III. L’économie comme sphère matérielle au service du souverain
La distinction entre Esprit et matière est ici cruciale. Le terme « Esprit » (spiritus) désigne l’opposé conceptuel de la « matière » (materia), cette dernière étant le domaine du quantifiable, du manipulable, du mesurable. L’économie appartient à la sphère matérielle. Elle porte sur les ressources, les flux, la production, la distribution : bref, sur ce que Hegel appelait la « sphère des besoins » (Principes, § 189).

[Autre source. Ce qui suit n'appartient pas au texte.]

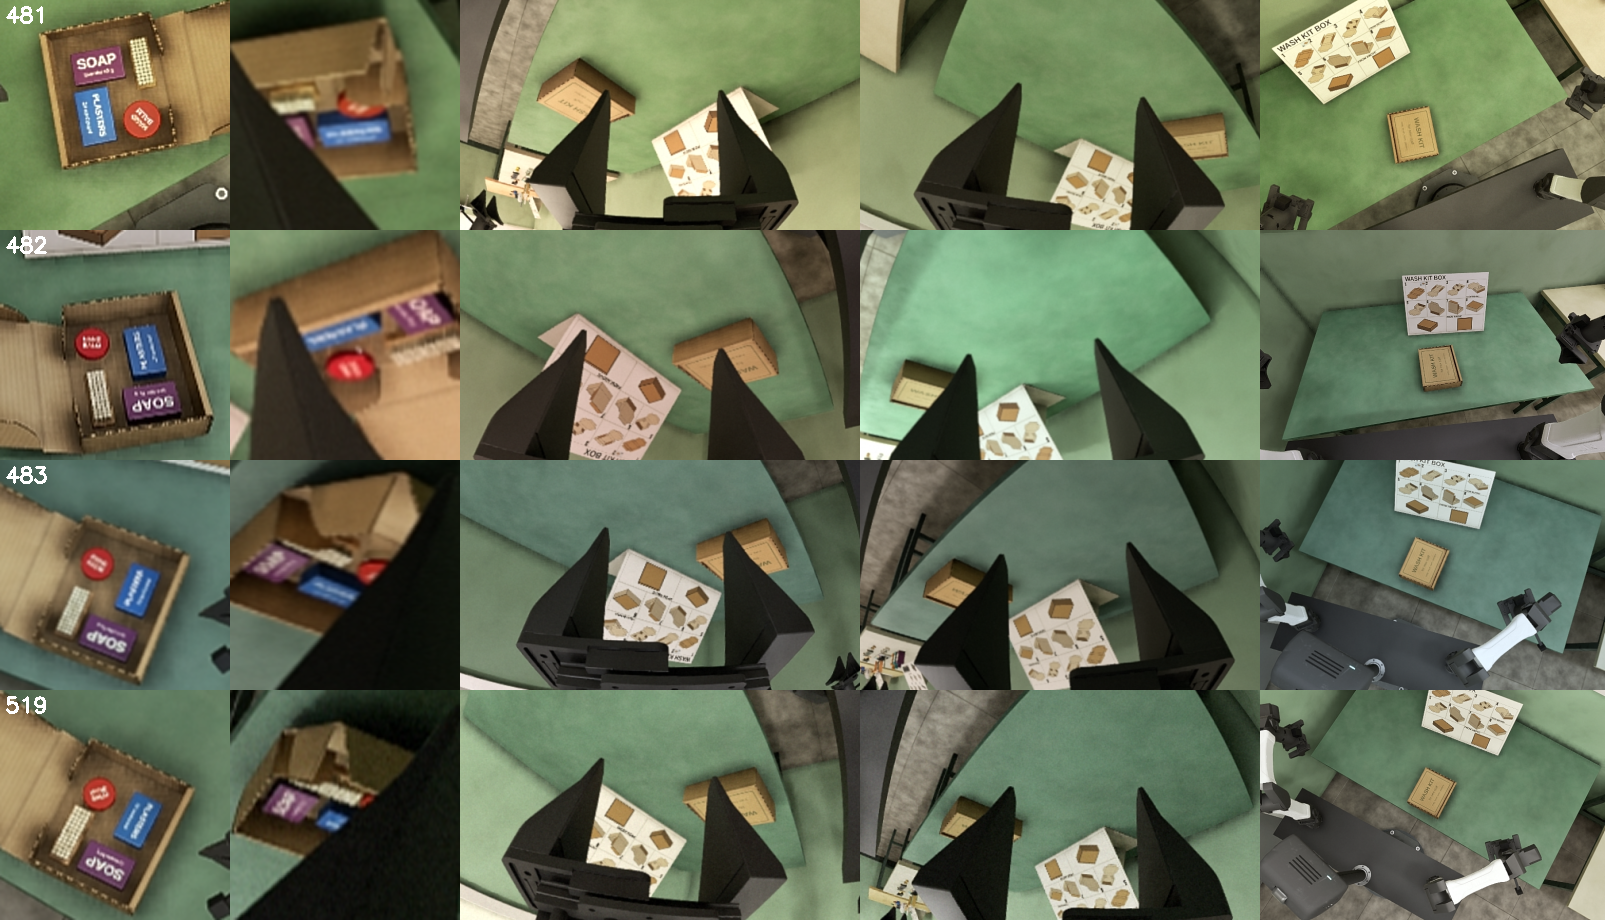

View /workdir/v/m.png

L'objectif de l'économie est donc fondamentalement instrumental. Elle n’est pas une fin en soi, mais un moyen au service d’une fin plus haute : la réalisation de l’Esprit dans le monde. C’est pourquoi Hegel affirme que « la sphère économique doit être intégrée à l’éthicité », c’est-à-dire subordonnée au bien commun (§ 189-208).
L'économie est le moyen; la politique (au sens noble : réalisation du droit et de la liberté) est la fin.
Autrement dit, l’économie est l’organe, non le cœur. Elle fournit la matière dont l’Esprit se saisit pour déployer sa normativité. L’efficacité économique accroît la capacité du souverain à réaliser ses fins : justice, droit, liberté, dignité. Toute subordination de la politique à l’économie est une inversion illégitime de l’ordre rationnel.
Cette idée traverse toute la philosophie moderne. Aristote déjà distinguait l’« oikonomia » (gestion domestique des biens) de la « politikè » (art de gouverner la cité) : seule la seconde vise le souverain bien (Éthique à Nicomaque, I, 1). Hegel, quant à lui, voit dans cette hiérarchie la structure même de la liberté objective.
Conclusion : l’unité du spirituel et du matériel dans l’ordre démocratique
La souveraineté, loin d’être un mot vide ou un slogan politique, renvoie à une structure ontologique profonde : la primauté de l’Esprit comme autorité fondatrice du droit, de la dignité et de la communauté politique. L’économie, en tant que domaine matériel, n’acquiert son sens qu’en se rapportant à cette fin supérieure. Une démocratie fidèle à elle-même ne peut donc subordonner la politique à l’économie ; elle doit faire de l’économie un instrument de la liberté.
Ainsi se vérifie la thèse hégélienne selon laquelle la souveraineté véritable n’est jamais celle d’un individu ou d’un groupe, mais celle de l’Esprit se manifestant progressivement dans l’histoire : un souverain universel, rationnel, immanent et cosmopolitique.